Somehow people don’t seem to understand that it is unacceptable to make light of a disease that has killed thousands of people. Characterizing Ebola as an African issue builds on a history of white imperialism. Thousands of West Africans are dying not due to any racial or cultural reasons, but rather because of their geographic proximity to a deadly disease that still has no associated vaccine or cure. Making jokes that suggest Ebola is killing off the weak and less civilized implies cultural inferiority.

But almost more troubling than this cultural othering is our utter lack of empathy for the situation. Americans aren’t rushing to donate or help. Our dialogue on Ebola focuses almost exclusively on how we are affected. Our news media doesn’t report on how grim the epidemic in West African countries is, or how desperately aid workers and funding are needed. Instead, my CNN app sends me updates on the details of the case of one U.S. aid worker in Germany. The life and death of one U.S. citizen is more newsworthy than the lives and deaths of thousands of people in Liberia, Sierra Leone and Guinea. Perhaps Americans are empathetic now, but only because the disease has begun affecting us directly.

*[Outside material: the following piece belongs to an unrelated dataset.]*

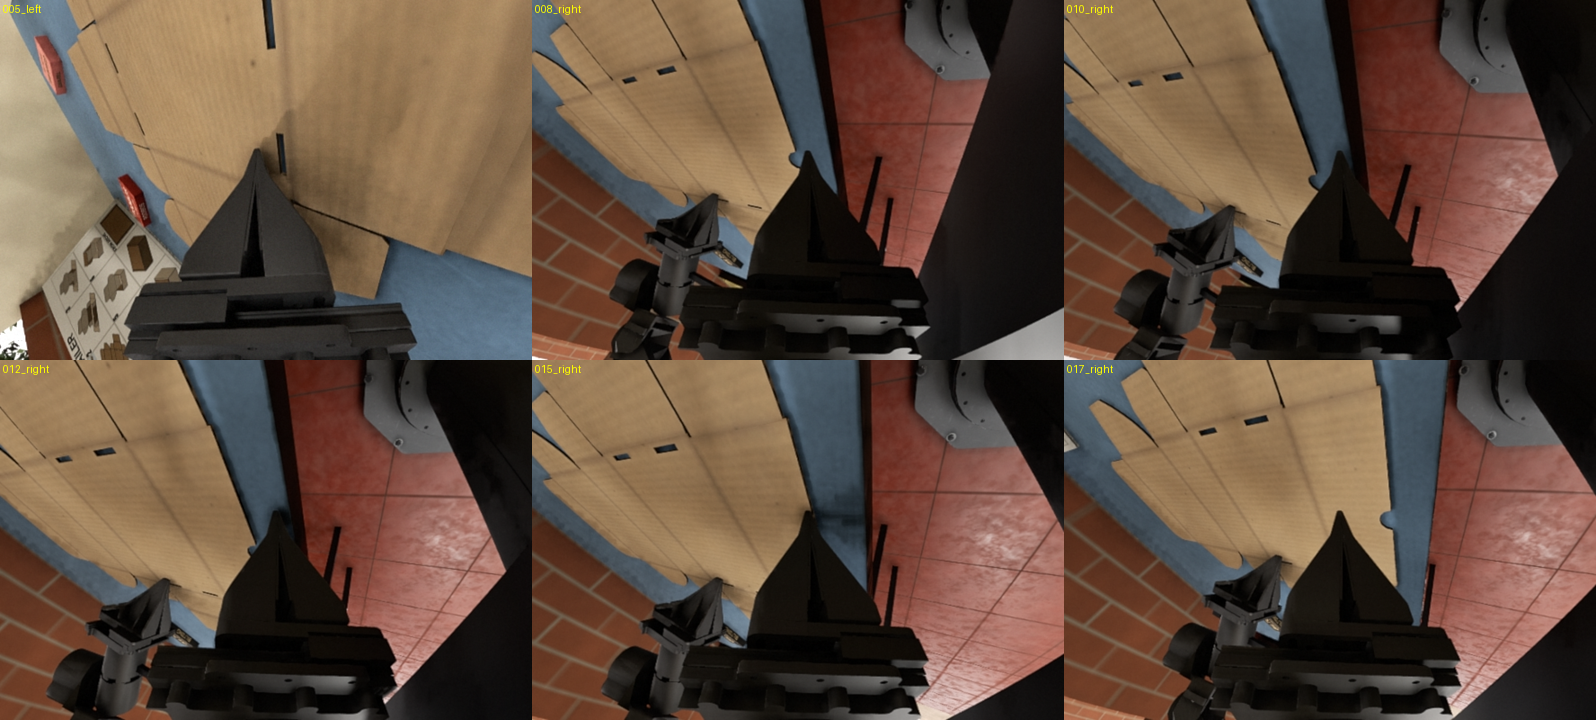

Maybe this lack of empathy is due to the geographic distance from the outbreak, but that never stopped us from rallying in the face of other diseases, like SARS, in Asia. And a lack of connection to the epidemic doesn’t explain the ethnocentric jokes and remarks that are cropping up all over social media.

We don’t make the same jokes about cancer or ALS — and rightfully so, because we should never make light of a disease that causes people suffering. But while cancer and ALS have prompted awareness months and Ice Bucket Challenges, Ebola has drawn jokes and fear. Popular media, through medical dramas and the recent movie “The Fault in Our Stars,” portrays cancer victims in a way that elicits a sense of empathy that portrayals of Ebola victims do not. Somehow, the fact that Ebola’s impact is concentrated in a foreign place seems to have convinced some that dismissive and offensive jokes about it are acceptable.